Finding Time for Silence
Spend some time in silence every day.
Maxim #9
We live in a culture filled with noise. It saturates every nook and cranny of our modern world. It is difficult to go anywhere today without the sounds of engines from planes, trains and automobiles. Then there are the sounds of our televisions and ipods. Advertisements make their assault on our senses twenty-four hours a day. It seems that we as a culture have issues with silence.
I remember clearly the first time I stepped out of my car at Conception Abbey in Northwest Missouri. There was something strange about it that I couldn’t quite name. Then I realized what it was that had caught my attention, pure silence. I had rarely been in a place where there was this kind of tangible silence, but there in the vast fields and farmland I could almost reach out and touch it.

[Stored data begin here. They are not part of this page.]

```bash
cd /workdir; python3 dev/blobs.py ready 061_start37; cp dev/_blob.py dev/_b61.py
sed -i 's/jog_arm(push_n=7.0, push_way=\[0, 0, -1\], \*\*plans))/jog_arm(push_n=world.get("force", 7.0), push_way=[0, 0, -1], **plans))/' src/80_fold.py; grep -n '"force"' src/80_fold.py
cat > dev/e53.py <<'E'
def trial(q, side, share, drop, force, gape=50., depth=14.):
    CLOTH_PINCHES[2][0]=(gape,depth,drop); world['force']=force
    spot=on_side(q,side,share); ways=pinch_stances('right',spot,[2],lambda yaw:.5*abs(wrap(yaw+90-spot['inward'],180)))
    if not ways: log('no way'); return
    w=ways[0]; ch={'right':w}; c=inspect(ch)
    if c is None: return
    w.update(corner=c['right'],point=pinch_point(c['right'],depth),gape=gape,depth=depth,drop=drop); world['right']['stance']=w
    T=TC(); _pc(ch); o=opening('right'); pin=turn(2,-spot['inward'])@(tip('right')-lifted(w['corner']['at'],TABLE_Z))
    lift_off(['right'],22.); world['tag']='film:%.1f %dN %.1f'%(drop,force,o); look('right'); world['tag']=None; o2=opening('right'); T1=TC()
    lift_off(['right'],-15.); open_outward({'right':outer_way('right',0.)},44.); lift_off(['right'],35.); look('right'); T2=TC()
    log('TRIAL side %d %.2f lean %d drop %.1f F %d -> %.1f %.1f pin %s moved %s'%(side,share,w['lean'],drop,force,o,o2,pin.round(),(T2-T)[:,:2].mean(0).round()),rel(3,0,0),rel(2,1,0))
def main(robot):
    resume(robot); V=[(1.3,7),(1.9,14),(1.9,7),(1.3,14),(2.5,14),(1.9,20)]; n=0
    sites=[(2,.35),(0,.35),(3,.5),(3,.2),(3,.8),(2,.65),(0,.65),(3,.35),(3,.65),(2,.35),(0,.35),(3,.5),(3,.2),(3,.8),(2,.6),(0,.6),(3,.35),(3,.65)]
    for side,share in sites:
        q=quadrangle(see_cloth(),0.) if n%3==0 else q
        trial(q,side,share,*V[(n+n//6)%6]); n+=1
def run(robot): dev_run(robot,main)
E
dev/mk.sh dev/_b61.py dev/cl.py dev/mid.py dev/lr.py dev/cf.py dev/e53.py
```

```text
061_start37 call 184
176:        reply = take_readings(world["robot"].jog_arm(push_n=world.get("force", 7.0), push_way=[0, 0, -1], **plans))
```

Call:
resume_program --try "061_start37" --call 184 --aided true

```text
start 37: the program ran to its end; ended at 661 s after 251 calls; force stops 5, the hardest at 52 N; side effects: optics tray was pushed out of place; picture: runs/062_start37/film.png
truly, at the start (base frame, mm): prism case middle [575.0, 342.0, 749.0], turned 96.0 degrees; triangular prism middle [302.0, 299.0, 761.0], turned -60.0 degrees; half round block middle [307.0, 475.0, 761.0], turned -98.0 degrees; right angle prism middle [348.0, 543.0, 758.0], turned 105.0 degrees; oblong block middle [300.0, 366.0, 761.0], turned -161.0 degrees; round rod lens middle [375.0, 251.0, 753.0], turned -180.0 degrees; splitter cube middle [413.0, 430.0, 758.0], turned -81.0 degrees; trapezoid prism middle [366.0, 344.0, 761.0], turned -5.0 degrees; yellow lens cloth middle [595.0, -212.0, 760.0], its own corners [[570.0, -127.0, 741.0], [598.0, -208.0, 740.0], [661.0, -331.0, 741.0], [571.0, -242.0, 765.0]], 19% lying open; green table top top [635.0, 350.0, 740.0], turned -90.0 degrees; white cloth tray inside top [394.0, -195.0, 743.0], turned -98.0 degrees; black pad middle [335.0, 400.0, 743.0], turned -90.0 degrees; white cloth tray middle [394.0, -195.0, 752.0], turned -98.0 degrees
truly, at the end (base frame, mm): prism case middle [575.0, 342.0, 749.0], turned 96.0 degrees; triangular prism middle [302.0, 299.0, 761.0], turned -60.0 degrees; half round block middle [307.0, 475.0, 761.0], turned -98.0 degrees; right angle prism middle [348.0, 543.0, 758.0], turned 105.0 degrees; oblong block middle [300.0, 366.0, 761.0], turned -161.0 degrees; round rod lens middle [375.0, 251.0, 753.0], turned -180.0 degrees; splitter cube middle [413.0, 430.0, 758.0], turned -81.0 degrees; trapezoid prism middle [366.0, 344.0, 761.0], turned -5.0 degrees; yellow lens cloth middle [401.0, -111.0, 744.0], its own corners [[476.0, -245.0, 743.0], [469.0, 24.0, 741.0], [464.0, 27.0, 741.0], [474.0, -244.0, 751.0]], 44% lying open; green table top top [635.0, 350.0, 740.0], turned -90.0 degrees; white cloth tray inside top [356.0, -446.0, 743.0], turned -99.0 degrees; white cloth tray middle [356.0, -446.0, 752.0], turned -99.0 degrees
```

The difficulty that I have most often found in trying to be silent, even for a few minutes a day, is the amount of time and effort it really takes. Upon first deciding to enter into silence, I begin to realize just how much exterior noise there really is that surrounds me. Then, just as I am able to quiet the exterior, I realize there is still much more interior noise that has yet to be silent. It takes no time at all for all the interior voices that have been drowned out to raise the volume inside my head, vying for my attention. It is only with real discipline and time every day in exterior silence, that I can eventually come to an interior one as well. And every once in awhile, when I have come to a deep silence, there is a place created that is a meeting place for God.
But even when I don’t reach that deep place of silence (most days I don’t) there is something to be gained in intentionally spending quiet time alone. All those thoughts and internal voices can tell me so much about my life and where it needs improvement. Most of all, silence is a form of rest that I find very needed as I make my way daily through a sea of noise.